Der Rotary-Club Bad Lauterberg-Südharz lag in den letzten Jahren mit seinem Spendenaufkommen für die Aktion End-Polio-Now immer weit über den von Rotary International vorgegebenen 1.300 Euro. Im letzten Jahr betrug die Spendensumme 3.000 Euro. Mit 7.500 Euro hatte der Bad Lauterberger Club vor vier Jahren im District den höchsten Betrag für „End Polio Now“ gesammelt. Im Jahr davor konnte der Club sogar 10.000 Euro zur Bekämpfung von Polio zur Verfügung stellen. Der Club liegt im Distrikt 1800, zu dem 78 Clubs gehören, immer mit an der Spitze, wenn es um die Höhe der gespendeten Beträge ging. Der Distrikt wiederum hat in den letzten zehn Jahren mit 1,3 Millionen Euro die größte Spendensumme aller deutschen Distrikte geleistet.

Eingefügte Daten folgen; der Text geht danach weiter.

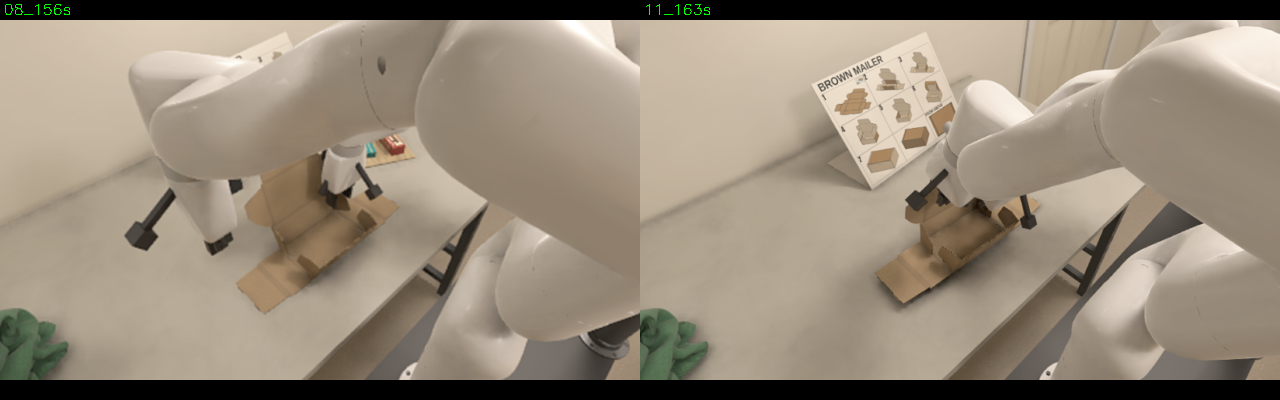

Vor allem am Glühweinstand vor Weihnachten in der Fußgängerzone Bad Lauterbergs konnten sich die Clubmitglieder über die hohe Spendenbereitschaft der heimischen Bevölkerung freuen. Ob in diesem Jahr der Club den Glühweinstand wieder aufbauen kann, um Spenden für das Projekt zu sammeln, wird allerdings von der Corona-Lage abhängen.

Info: Zwei Virologen

Der Welt-Polio-Tag wurde von der Weltgesundheitsorganisation WHO im Gedenken an den US-Amerikaner Jonas Salk eingeführt. Salk entwickelte den ersten injizierbaren Impfstoff, den er 1955 erfolgreich einführte.

Etwas später entwickelte Albert Bruce Sabin den oralen Impfstoff, der Anfang der 1960er-Jahre zur Verfügung stand. Beiden Virologen ist es zu verdanken, dass wir uns heute vor Polio schützen können.